A dire la verità la volontà più evidente di trovare un accordo resta quella russa, dopo che già la scorsa settimana il presidente Vladimir Putin aveva auspicato che l’Opec stesso potesse raggiungere una intesa con Mosca, auspicio che ha fatto scattare voci di una possibile partecipazione della Russia alla prossima organizzazione del cartello che riunisce al momento 14 dei maggiori produttori petroliferi mondiali.

Della notizia hanno subito saputo approfittare sul listino di Milano i titoli Saipem (+1,36% a 41,7 centesimi per azione a fine giornata, dopo un massimo a 42,3 centesimi in mattinata), Eni (+0,8% a 13,83 euro, ma in giornata il titolo aveva sfiorato anche i 14 euro) e Tenaris (+0,81% a 12,43 euro, in questo caso dopo un massimo di 12,55 euro). Il fatto che nel corso del pomeriggio siano scattate prese di profitto non è ritenuto eccessivamente significativo dai trader, che sottolineano come oggi manchino ordini in arrivo da Wall Street, chiusa per la festività del Labour Day.

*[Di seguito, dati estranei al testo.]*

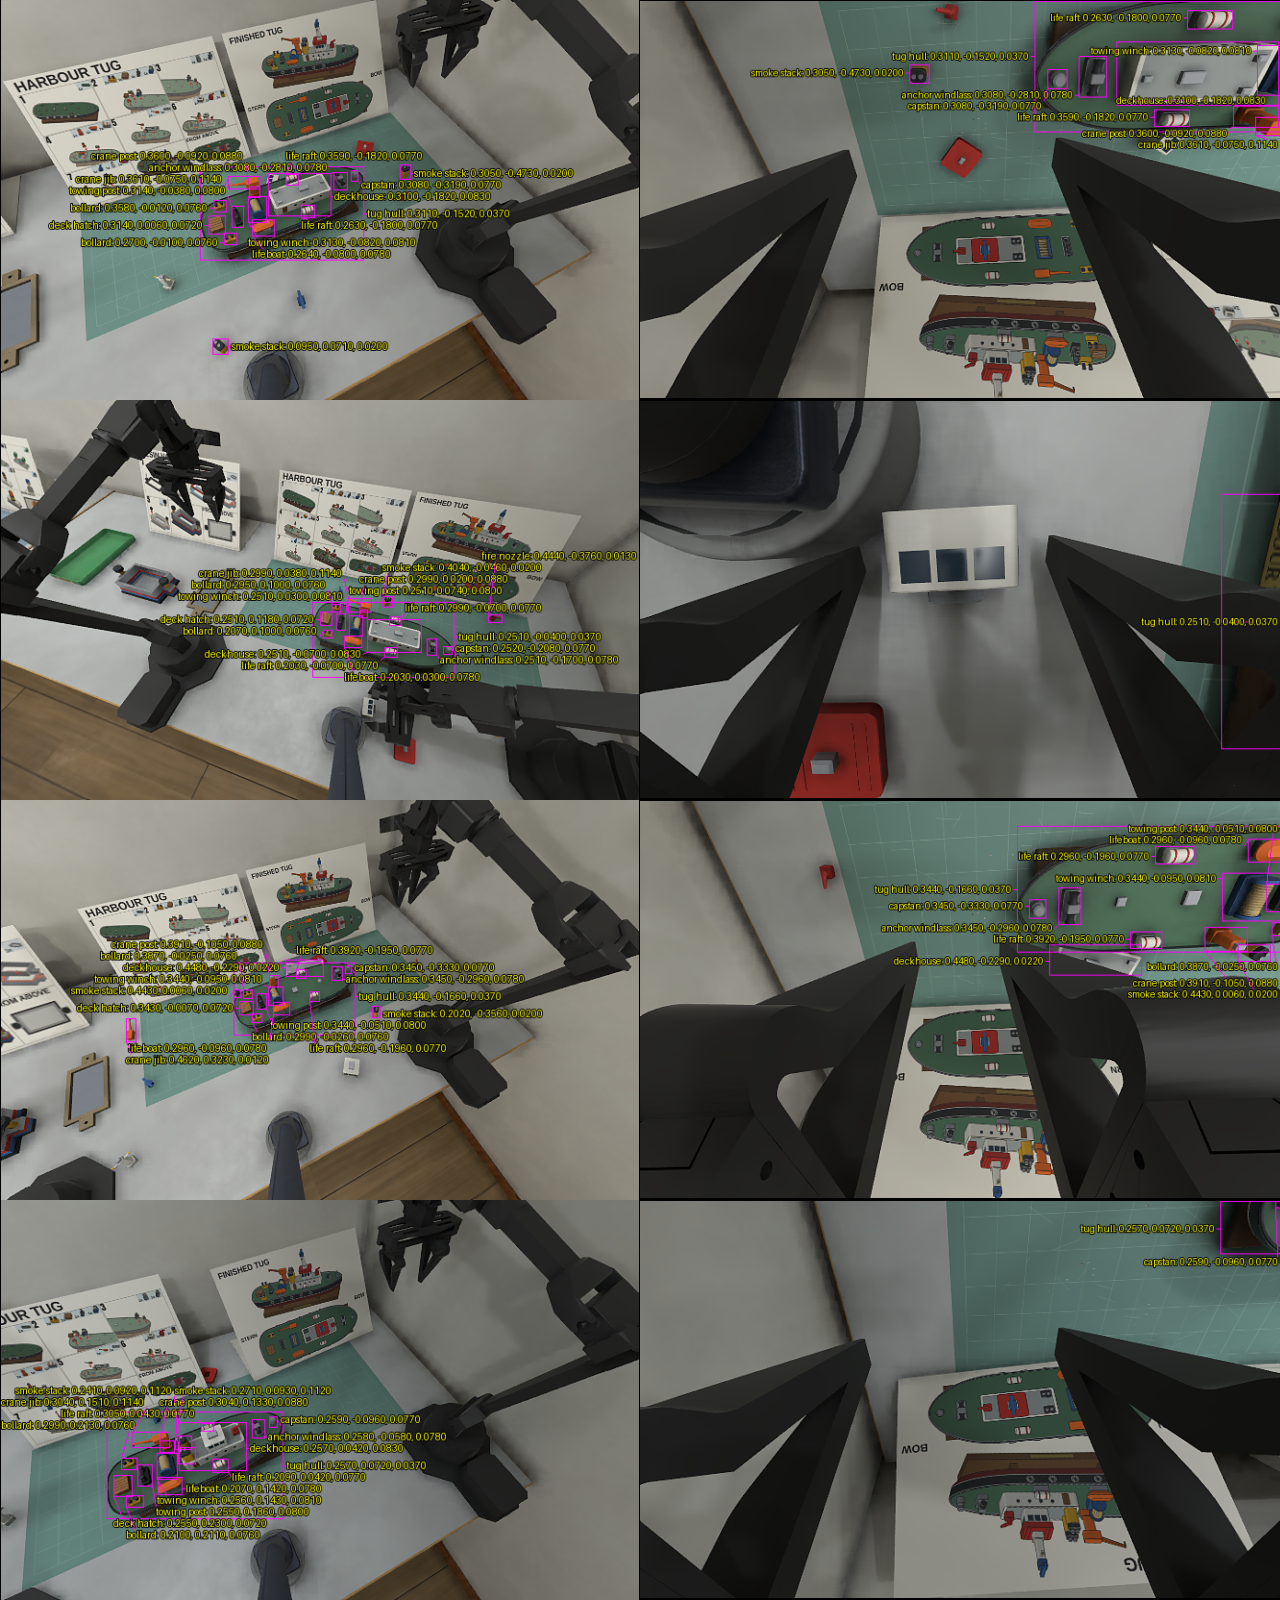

Mosca e Riad hanno anche fatto sapere di avere già programmato ulteriori incontri a settembre (in occasione del Forum internazionale dell’energia ad Algeri), ottobre (quando si riunirà un gruppo di lavoro bilaterale su gas e petrolio) e novembre (in occasione del summit dei ministri del petrolio dell’Opec a Vienna) e proprio in questi ulteriori incontri potrebbe venire definito un congelamento della produzione dei due paesi di cui per la verità si discute ormai da inizio anno senza che nulla sia accaduto. Anzi l’Arabia Saudita, che a febbraio era scesa appena sotto i 10 milioni di barili di petrolio prodotti nel mese, si è nel frattempo portata sopra quota 10,35 milioni, sui massimi di ogni tempo.